(CNN) -- What do you give the sheik who's already checked palaces and private planes off his royal wish list?
How about a menagerie of exotic animals?
That's partly the story of how a Noah's Ark of indigenous and introduced species came to populate Sir Bani Yas, once an inhospitable salt dome island in the Arabian Gulf.
Part of Abu Dhabi emirate, the previously private royal playground now welcomes visitors seeking an Arabian safari experience combined with an encounter with that non-indigenous desert species, the multi-star luxury hotel.
Animal-loving emir
The founder and first ruler of the United Arab Emirates, Sheik Zayed bin Sultan Al Nahyan started collecting many of the species now thriving in the island's huge wildlife park after, so the story goes, being given a bevy of exotic creatures as a gift when exploring Africa as a young royal.
Long before cheetahs, giraffes, Ethiopian hedgehogs -- and well-heeled tourists -- were introduced to Sir Bani Yas, however, Sheik Zayed was transforming the island with a particular aim: to save a native species that had virtually been wiped out.

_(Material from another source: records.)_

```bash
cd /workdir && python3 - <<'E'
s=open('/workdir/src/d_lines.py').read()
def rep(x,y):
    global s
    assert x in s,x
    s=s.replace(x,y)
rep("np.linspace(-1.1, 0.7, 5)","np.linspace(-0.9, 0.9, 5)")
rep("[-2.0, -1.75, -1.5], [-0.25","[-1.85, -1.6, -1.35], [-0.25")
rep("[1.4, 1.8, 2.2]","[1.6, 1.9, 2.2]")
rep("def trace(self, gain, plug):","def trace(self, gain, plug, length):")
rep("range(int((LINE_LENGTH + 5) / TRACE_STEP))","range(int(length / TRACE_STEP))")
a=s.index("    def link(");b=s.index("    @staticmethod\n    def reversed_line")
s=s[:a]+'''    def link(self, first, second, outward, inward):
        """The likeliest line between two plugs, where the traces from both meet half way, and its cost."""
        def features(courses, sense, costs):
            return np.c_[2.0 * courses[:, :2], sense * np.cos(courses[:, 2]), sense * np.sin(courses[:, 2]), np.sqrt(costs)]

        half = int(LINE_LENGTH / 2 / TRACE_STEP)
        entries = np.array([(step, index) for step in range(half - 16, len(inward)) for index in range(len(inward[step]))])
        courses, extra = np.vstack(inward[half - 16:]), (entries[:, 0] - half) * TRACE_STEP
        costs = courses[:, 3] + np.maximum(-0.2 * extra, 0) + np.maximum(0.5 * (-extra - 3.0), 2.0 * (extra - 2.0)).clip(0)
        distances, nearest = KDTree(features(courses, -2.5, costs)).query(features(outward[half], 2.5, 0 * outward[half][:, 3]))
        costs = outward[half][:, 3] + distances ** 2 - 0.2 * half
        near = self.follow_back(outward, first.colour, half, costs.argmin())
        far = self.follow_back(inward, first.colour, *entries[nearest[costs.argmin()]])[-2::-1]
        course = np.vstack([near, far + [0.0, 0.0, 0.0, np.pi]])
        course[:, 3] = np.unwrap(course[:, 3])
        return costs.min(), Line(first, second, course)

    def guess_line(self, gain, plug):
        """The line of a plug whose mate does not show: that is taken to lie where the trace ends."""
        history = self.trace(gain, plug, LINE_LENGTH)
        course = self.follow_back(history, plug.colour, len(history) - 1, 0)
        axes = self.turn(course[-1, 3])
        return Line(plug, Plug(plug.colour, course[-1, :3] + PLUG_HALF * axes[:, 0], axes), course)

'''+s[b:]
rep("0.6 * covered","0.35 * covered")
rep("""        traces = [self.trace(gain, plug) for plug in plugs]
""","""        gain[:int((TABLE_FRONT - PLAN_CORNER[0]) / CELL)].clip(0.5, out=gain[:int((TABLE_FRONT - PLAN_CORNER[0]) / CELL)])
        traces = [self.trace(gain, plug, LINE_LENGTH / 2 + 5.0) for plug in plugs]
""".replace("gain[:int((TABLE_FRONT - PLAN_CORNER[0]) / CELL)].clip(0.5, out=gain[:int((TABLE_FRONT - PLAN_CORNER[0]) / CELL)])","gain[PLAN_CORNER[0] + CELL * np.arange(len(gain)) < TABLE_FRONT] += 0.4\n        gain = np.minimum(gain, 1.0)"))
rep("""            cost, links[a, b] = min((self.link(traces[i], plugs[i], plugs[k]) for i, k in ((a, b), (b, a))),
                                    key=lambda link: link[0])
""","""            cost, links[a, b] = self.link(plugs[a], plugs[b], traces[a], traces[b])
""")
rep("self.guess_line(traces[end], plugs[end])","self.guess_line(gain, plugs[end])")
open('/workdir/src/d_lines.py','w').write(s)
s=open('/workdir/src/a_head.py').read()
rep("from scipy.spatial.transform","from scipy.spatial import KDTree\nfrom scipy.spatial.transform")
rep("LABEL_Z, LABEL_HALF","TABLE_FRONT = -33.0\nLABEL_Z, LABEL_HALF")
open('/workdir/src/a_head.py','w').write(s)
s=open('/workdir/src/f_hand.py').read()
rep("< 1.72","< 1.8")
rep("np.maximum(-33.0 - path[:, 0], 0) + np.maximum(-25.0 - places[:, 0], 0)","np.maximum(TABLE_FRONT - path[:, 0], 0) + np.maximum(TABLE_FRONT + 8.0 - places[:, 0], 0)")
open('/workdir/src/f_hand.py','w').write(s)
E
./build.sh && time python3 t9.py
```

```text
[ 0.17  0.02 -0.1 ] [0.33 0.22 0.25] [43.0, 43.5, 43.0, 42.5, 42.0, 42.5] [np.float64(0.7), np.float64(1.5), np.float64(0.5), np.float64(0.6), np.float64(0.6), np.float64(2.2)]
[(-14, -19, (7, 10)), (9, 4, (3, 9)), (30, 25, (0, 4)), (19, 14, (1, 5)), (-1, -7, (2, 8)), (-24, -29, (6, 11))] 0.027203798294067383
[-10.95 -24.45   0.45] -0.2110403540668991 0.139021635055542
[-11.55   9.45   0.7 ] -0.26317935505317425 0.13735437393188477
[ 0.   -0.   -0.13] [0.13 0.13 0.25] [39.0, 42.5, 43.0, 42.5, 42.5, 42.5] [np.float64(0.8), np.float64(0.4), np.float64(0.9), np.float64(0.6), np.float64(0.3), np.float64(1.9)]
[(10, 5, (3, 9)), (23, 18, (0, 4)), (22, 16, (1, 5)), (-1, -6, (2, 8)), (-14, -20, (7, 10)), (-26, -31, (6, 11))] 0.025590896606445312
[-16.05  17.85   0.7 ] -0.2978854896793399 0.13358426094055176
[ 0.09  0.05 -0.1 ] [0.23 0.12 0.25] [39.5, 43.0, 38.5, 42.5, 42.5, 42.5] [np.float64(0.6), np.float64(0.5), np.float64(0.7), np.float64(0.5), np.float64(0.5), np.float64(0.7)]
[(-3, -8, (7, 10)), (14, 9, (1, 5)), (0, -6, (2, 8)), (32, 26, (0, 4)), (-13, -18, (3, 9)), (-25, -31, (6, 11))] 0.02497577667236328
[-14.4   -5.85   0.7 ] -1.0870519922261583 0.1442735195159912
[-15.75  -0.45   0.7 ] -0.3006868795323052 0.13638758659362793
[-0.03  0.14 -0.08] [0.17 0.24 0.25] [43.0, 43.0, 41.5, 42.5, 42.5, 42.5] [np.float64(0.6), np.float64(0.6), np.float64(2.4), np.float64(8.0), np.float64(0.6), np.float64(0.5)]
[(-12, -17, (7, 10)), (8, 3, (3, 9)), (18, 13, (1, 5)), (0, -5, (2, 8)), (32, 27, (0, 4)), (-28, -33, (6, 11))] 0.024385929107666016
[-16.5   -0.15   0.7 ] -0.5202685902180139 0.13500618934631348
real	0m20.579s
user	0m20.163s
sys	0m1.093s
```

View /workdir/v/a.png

The Arabian oryx, a kind of antelope, was officially declared extinct in the wild in the late 1960s.
Its plight moved the animal-loving emir to begin developing Sir Bani Yas (named after the local Bani Yas tribe) as a place to protect it.
Only the oryx
Arabian oryx: Sheik Zayed's first conservation love.
"The oryx is the main reason the island is the way it is today," says Matt Bottomer, an adventure guide who familiarizes visitors staying on Sir Bani Yas with its many resident creatures.
"Sheikh Zayed searched the world to see if there were any oryx in captivity.
"He found a handful and started a breeding program here."
To prepare the island for those few remaining antelope in the early 1970s, the late sheik launched an extravagant project that might now be seen as a precursor to other slightly incongruous Middle Eastern behemoths, such as Dubai's indoor ski resort.
He decided literally to make the desert bloom.
Once desert, now forest
Hundreds of thousands of trees, including acacia, ghaf (the national tree of the UAE), frankincense, gum and mangrove were planted in the desert scrubland of the 87-square-kilometer island to create a habitat for the oryx and other animals.
The first trees didn't fare so well.
The antelope nibbled away at them a bit too eagerly, and they had to be replanted.
They've since grown to a forest of 4 million, irrigated by desalinated water pumped through an undersea pipeline from the mainland, giving the island an improbably green sheen in this desert environment.
As for the oryx, "now we have around 500 on Sir Bani Yas," Bottomer explains.
The herd has become healthy enough that animals bred on the island are released into the desert wilds of the mainland.
Indeed, some species have come to feel so at home in the wildlife park that other animals have been brought in to keep their numbers down.
Cheetahs were shipped over to eat the Arabian sand gazelle, which they hunt in the wild, Hyenas and jackals were brought in to clean up anything the big cats left.
Animal spectacle
Imported hyenas clean up after the imported cheetahs.
All of this makes for a great spectacle.
Only a limited number of visitors were allowed on the island when the wildlife park was established in the 1970s.
The weekend tours became so popular they had to be booked more than a year in advance.
Since Sheik Zayed's death, in 2004, Sir Bani Yas has gradually become more accessible.
Reached by a 50-seat plane from Dubai or Abu Dhabi, or a 250-kilometer drive from the UAE capital followed by a ferry crossing, Sir Bani Yas recreates a wilderness, but you won't be staying in a tent.
Accommodation is in one of three luxury resorts, meaning the wind-down from exploring the wildlife park on a safari-style drive, by foot on a guided walk or by mountain bike, is pretty pampered.
Wild drives
"You can get really close to the animals on the wildlife drives," Bottomer says.
"I've driven along and the cheetahs have been five meters from the car."
Guided wadi hikes in the mountains, nature walks on the southeast of the island and mountain biking inside and outside the park are even more direct ways of experiencing the territory.
Not all luxury: boot work on the island.
"Each offers the chance to find different animals in different habitats," Bottomer says.
The animals are the main attraction for most visitors, but you can also kayak along the mangrove shores or scuba dive off the island.
Funnily enough, one of animal you won't spot on Sir Bani Yas is a camel.
These ships of the desert do well enough on the mainland without needing the island's protection
They were also probably never a terribly original idea as a gift for a royal sheik.